In our “Evidence-Based HR 101” (EBHR) article, we introduced the idea of using evidence to support HR decision-making. We described EBHR as the idea that HR should make decisions based on proven evidence, hard data, and experimental studies in order to eliminate subjectivity, uncertainty, and risk. In our follow-up “102” post, we discussed best practices, including setting goals, finding or creating evidence, and ensuring the evidence fits the situation.

Today, we’re adding a new dimension to our understanding of EBHR: the role of data and data science.

“Most companies have all the data that they need, they just don’t know how to use it,” says Jenny Dearborn, co-author of The Data Driven Leader. “They don’t know how to put it together or what questions to ask. They don’t really know what they’re looking for.”
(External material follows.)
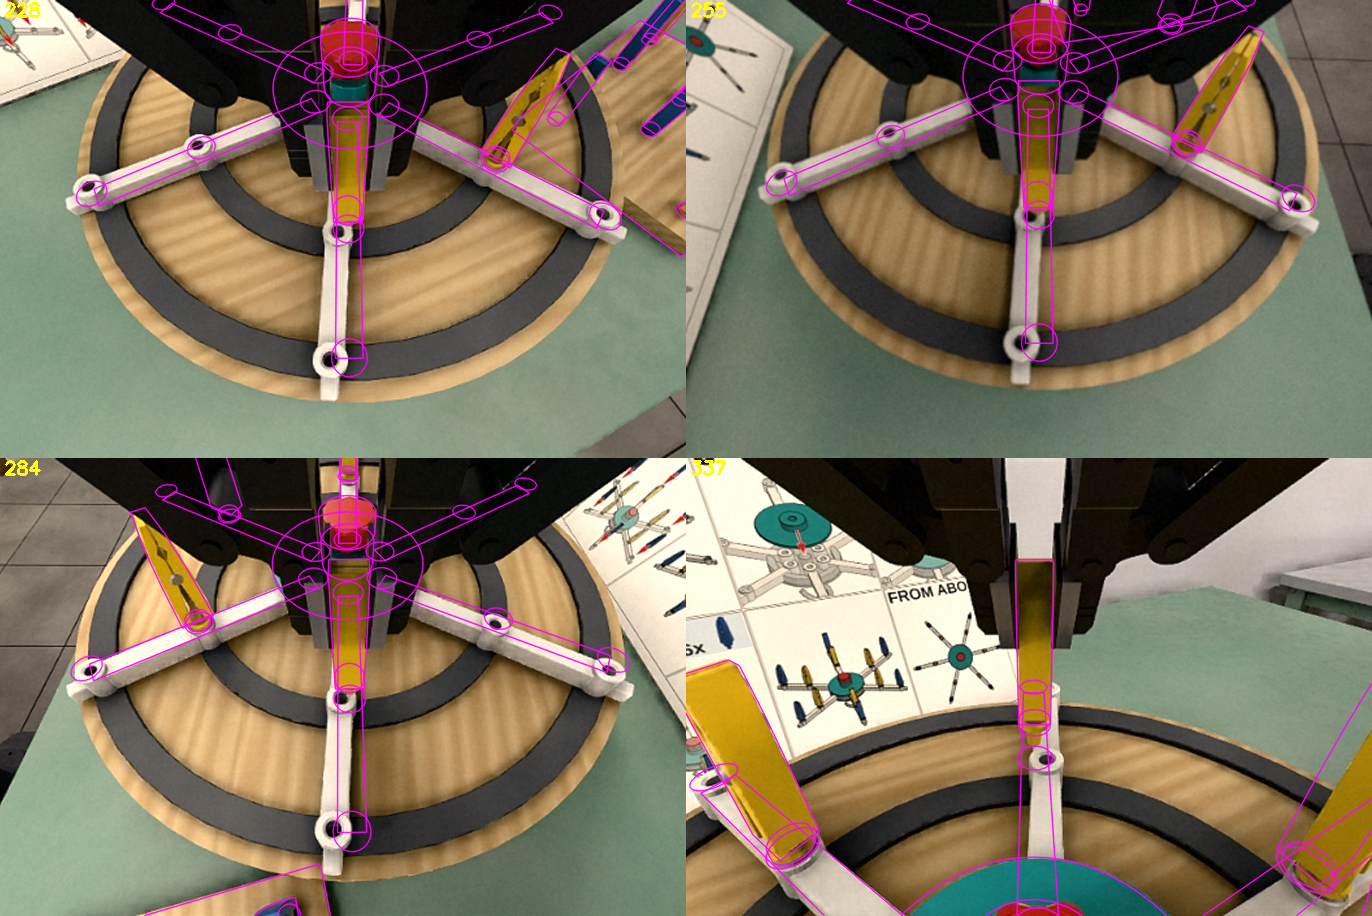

In other words, companies already have a host of evidence available to them through data produced by the tools and reports they use. Companies know which salespeople are the most productive, which managers have the highest turnover, which recruitment strategies are the most cost-effective, etc. What companies do not know is how to extract usable information from that raw data.

That requires incorporating data expertise into HR operations.

Unfortunately, most HR professionals simply aren’t trained to analyze data in ways that can produce or substantiate evidence that can be used in decision-making. Just getting an analytics tool, without someone who can operate it knowledgeably, renders that tool suboptimal at best and ineffective at worst. More to the point, producing the most effective analysis – that which is predictive and forward-looking – requires data scientists who use sophisticated methodologies like AI and machine learning to understand the data they have and what it means for the future.

The good news is that, in these cases, opportunities for improvement abound.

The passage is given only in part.